PERSONAL SECURITIES TRANSACTIONS

Employee investments must be consistent with the mission of the Firm always to put client interests first and with the requirements that the Firm and its Employees not trade on the basis of material non- public information concerning the Firm’s investment decisions for clients or client transactions or holdings. While the Firm encourages Employees and their families to develop personal investment programs, Employees must not take any action that could result in even the appearance of impropriety.

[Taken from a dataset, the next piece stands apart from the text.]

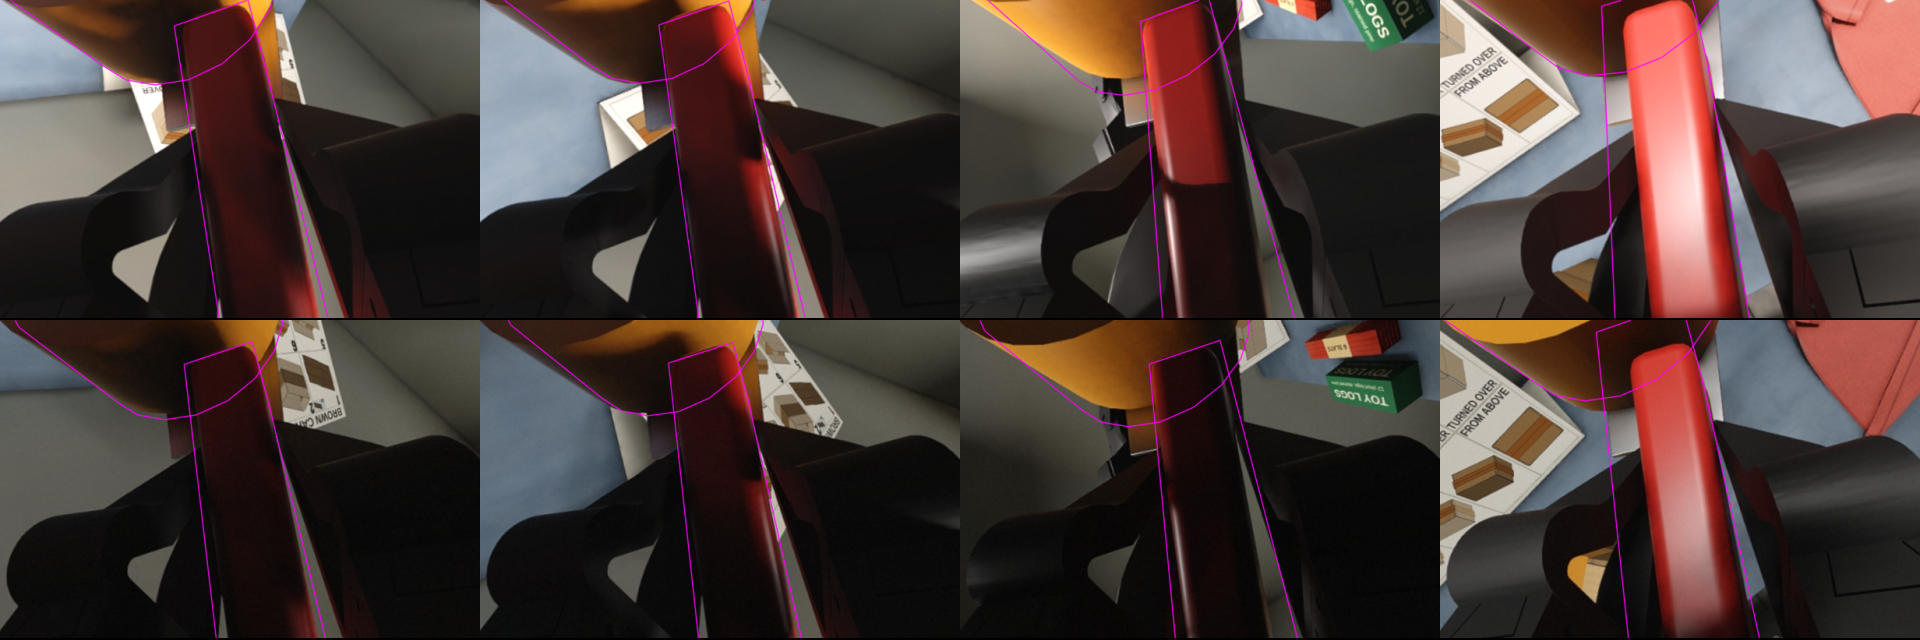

All Employees are subject to the FSI Global Personal Dealing Policy. Please refer to the FSI Global Personal Dealing policy for a full discussion of the policy including the definition of Personal Account, Reportable Securities, restrictions on Investment Team Members, and pre-clearance and reporting requirements. The policy includes the additional requirements applicable to Access Persons.

 

5


LOGO

 

Summary

Access Persons are required to inform the Compliance team of their and their Family/Household personal trading accounts and provide the following reports:

 

   

Initial Holding Reports (Initial Securities Holdings Report & Private Investment Initial Holding Report). Each new hire shall submit an Initial Holdings Report no later than 10 calendar days after the person has been deemed by Compliance as a US access person and the information must be current as of a date no more than 45 days prior to the date the person becomes an Access Person. At a minimum, the report of the Access Person’s current securities and holdings contains:

1. the title and type of security, and as applicable the exchange ticker symbol or CUSIP number, number of shares, and principal amount of each ‘Reportable Security’ in which the Access Person has any direct or indirect ‘beneficial ownership’;

2. the name of any broker, dealer or bank with which the Access Person maintains an account in which any securities are held for the Access Person’s direct or indirect benefit; and

3. The date the Access Person submits the report.

 

   

Annual Holdings Reports. The annual holdings report for accounts not linked for automated reporting to the ELF platform must be submitted to Compliance. All information reported must be current as of a date no more than 45 days prior to the date of the report and the report should contain the same information contained in the initial holdings report. Quarterly Transaction Reports. Each Access Person whose account is not linked to ELF for automated reporting shall make a written report with respect to any transactions in reportable securities during the previous calendar quarter within 30 days after the quarter end.

 

   

Certain transactions must be pre-cleared within ELF. If approval is granted, it will be valid for two business days. If the trade is not executed within that period, the Employee will have to resubmit the request.

 

   

Employees and members of their Family/Household must hold certain securities for a minimum period of 60 calendar days. The holding period may be waived in extreme circumstances or hardship.

 

   

Employees located in the U.S. are prohibited from purchasing IPOs. Access Persons located in all other jurisdictions are prohibited from participating in IPOs that will be listed on a US exchange. Access Persons will obtain approval before they directly or indirectly acquire beneficial ownership in an IPO that will be listed elsewhere

 

   

Access Persons must obtain approval via ELF before acquiring beneficial ownership in a limited offering or private placement.

All information supplied under these procedures will be reviewed by the Compliance team for compliance with the policies and procedures in this Code of Ethics and the FSI Global Personal Dealing Policy.

 

ANNUAL

REVIEW AND ACKNOWLEDGEMENT

This Code of Ethics will be formally reviewed at least annually for accuracy and the effectiveness of its implementation.

 

6


LOGO

 

Upon hiring and annually thereafter, each Supervised Person of FSI is required to sign a written acknowledgement that he or she has received a copy of this Code, has carefully read the Code, understood it, and has and will continue to abide by its terms. A violation of this Code may be cause for significant sanctions including termination of employment, to the extent permitted by applicable law.